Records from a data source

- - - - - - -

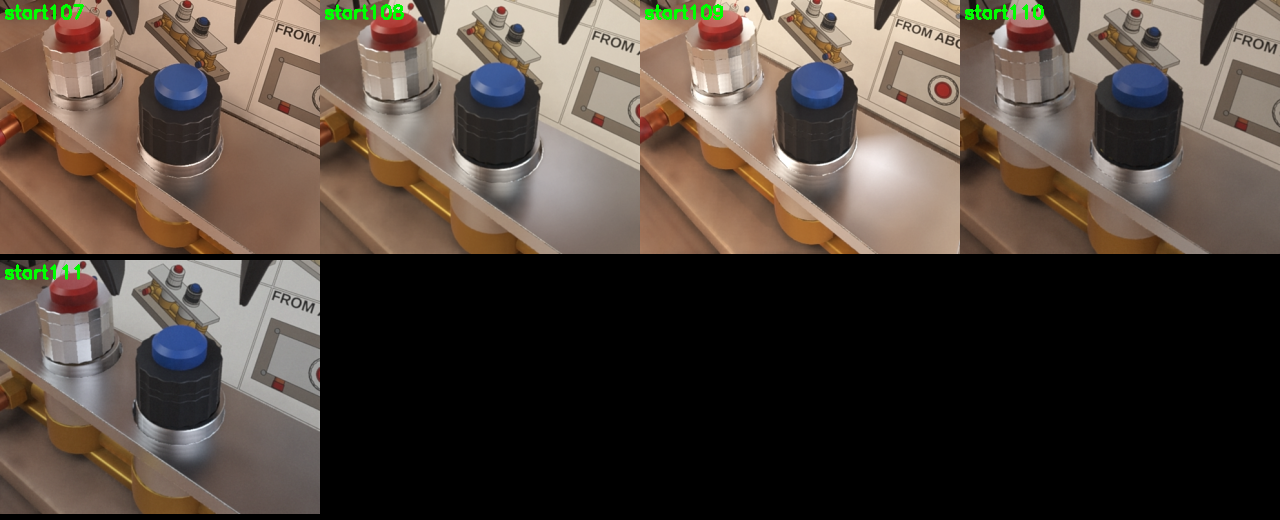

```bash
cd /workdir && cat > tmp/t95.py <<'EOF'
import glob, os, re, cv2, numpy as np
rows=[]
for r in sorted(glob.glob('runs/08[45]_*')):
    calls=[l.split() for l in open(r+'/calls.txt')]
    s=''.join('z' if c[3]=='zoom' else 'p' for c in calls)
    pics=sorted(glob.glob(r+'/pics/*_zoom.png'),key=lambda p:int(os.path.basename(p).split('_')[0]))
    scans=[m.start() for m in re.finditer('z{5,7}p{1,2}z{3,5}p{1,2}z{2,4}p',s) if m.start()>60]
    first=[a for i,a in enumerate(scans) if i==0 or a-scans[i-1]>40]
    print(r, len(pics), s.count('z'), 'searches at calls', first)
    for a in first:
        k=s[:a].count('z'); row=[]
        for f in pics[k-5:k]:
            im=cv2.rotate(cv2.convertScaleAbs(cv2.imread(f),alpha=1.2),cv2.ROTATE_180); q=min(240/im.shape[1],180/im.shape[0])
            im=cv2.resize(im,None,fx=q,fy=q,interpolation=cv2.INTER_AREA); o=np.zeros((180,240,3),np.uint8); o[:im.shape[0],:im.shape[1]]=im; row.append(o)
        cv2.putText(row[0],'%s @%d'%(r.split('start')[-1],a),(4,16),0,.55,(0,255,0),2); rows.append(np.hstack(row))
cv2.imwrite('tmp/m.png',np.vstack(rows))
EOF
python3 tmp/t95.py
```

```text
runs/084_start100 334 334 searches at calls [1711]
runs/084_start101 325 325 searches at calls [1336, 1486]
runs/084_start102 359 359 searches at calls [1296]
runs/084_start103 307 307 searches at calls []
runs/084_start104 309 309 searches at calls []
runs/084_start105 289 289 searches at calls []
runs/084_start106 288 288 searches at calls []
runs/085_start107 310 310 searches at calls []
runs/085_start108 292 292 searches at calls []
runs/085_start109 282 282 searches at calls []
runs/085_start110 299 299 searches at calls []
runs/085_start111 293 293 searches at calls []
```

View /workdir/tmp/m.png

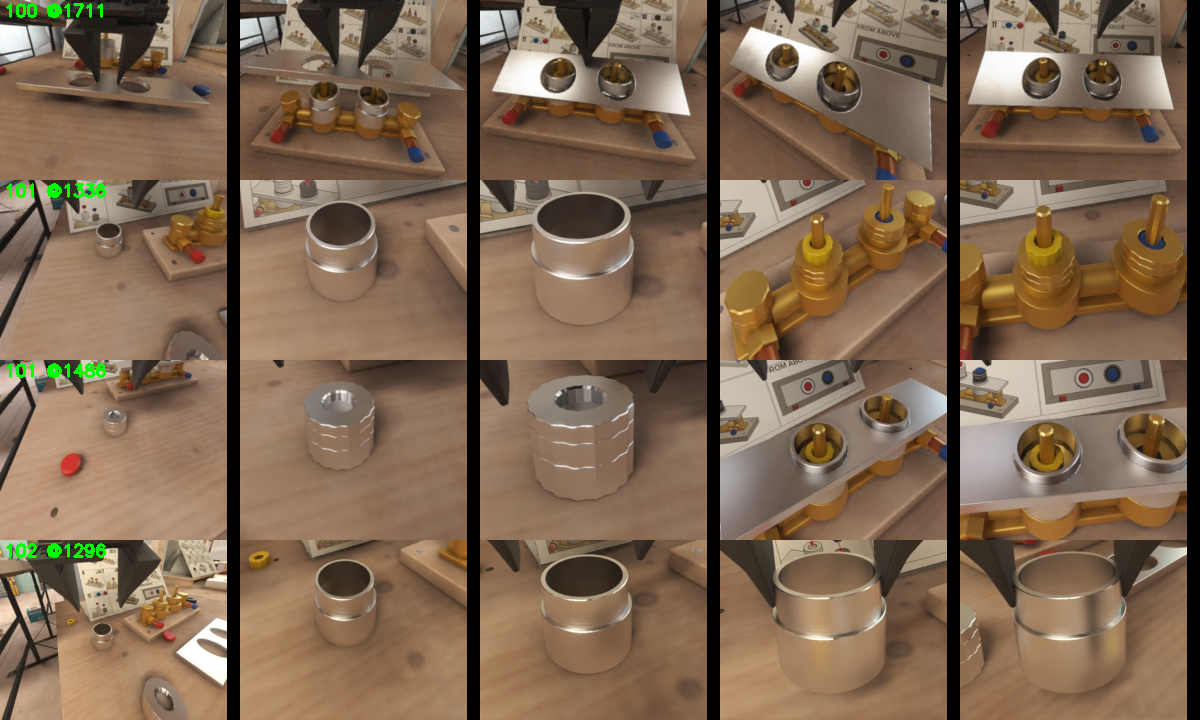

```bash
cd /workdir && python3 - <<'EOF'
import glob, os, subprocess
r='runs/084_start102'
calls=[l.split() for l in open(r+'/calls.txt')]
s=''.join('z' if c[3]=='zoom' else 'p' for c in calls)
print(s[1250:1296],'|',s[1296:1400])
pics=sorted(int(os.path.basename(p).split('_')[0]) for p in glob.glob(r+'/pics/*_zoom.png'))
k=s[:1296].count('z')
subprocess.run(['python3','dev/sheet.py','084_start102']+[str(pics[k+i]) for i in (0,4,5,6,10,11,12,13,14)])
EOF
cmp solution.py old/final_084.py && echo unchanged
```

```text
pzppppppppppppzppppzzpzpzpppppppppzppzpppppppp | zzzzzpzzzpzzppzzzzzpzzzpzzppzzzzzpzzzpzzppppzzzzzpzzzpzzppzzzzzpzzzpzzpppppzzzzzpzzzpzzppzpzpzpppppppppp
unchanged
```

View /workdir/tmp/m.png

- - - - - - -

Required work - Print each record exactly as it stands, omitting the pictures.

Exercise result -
```bash
cd /workdir && cat > tmp/t95.py <<'EOF'
import glob, os, re, cv2, numpy as np
rows=[]
for r in sorted(glob.glob('runs/08[45]_*')):
    calls=[l.split() for l in open(r+'/calls.txt')]
    s=''.join('z' if c[3]=='zoom' else 'p' for c in calls)
    pics=sorted(glob.glob(r+'/pics/*_zoom.png'),key=lambda p:int(os.path.basename(p).split('_')[0]))
    scans=[m.start() for m in re.finditer('z{5,7}p{1,2}z{3,5}p{1,2}z{2,4}p',s) if m.start()>60]
    first=[a for i,a in enumerate(scans) if i==0 or a-scans[i-1]>40]
    print(r, len(pics), s.count('z'), 'searches at calls', first)
    for a in first:
        k=s[:a].count('z'); row=[]
        for f in pics[k-5:k]:
            im=cv2.rotate(cv2.convertScaleAbs(cv2.imread(f),alpha=1.2),cv2.ROTATE_180); q=min(240/im.shape[1],180/im.shape[0])
            im=cv2.resize(im,None,fx=q,fy=q,interpolation=cv2.INTER_AREA); o=np.zeros((180,240,3),np.uint8); o[:im.shape[0],:im.shape[1]]=im; row.append(o)
        cv2.putText(row[0],'%s @%d'%(r.split('start')[-1],a),(4,16),0,.55,(0,255,0),2); rows.append(np.hstack(row))
cv2.imwrite('tmp/m.png',np.vstack(rows))
EOF
python3 tmp/t95.py
```

```text
runs/084_start100 334 334 searches at calls [1711]
runs/084_start101 325 325 searches at calls [1336, 1486]
runs/084_start102 359 359 searches at calls [1296]
runs/084_start103 307 307 searches at calls []
runs/084_start104 309 309 searches at calls []
runs/084_start105 289 289 searches at calls []
runs/084_start106 288 288 searches at calls []
runs/085_start107 310 310 searches at calls []
runs/085_start108 292 292 searches at calls []
runs/085_start109 282 282 searches at calls []
runs/085_start110 299 299 searches at calls []
runs/085_start111 293 293 searches at calls []
```

View /workdir/tmp/m.png


```bash
cd /workdir && python3 - <<'EOF'
import glob, os, subprocess
r='runs/084_start102'
calls=[l.split() for l in open(r+'/calls.txt')]
s=''.join('z' if c[3]=='zoom' else 'p' for c in calls)
print(s[1250:1296],'|',s[1296:1400])
pics=sorted(int(os.path.basename(p).split('_')[0]) for p in glob.glob(r+'/pics/*_zoom.png'))
k=s[:1296].count('z')
subprocess.run(['python3','dev/sheet.py','084_start102']+[str(pics[k+i]) for i in (0,4,5,6,10,11,12,13,14)])
EOF
cmp solution.py old/final_084.py && echo unchanged
```

```text
pzppppppppppppzppppzzpzpzpppppppppzppzpppppppp | zzzzzpzzzpzzppzzzzzpzzzpzzppzzzzzpzzzpzzppppzzzzzpzzzpzzppzzzzzpzzzpzzpppppzzzzzpzzzpzzppzpzpzpppppppppp
unchanged
```

View /workdir/tmp/m.png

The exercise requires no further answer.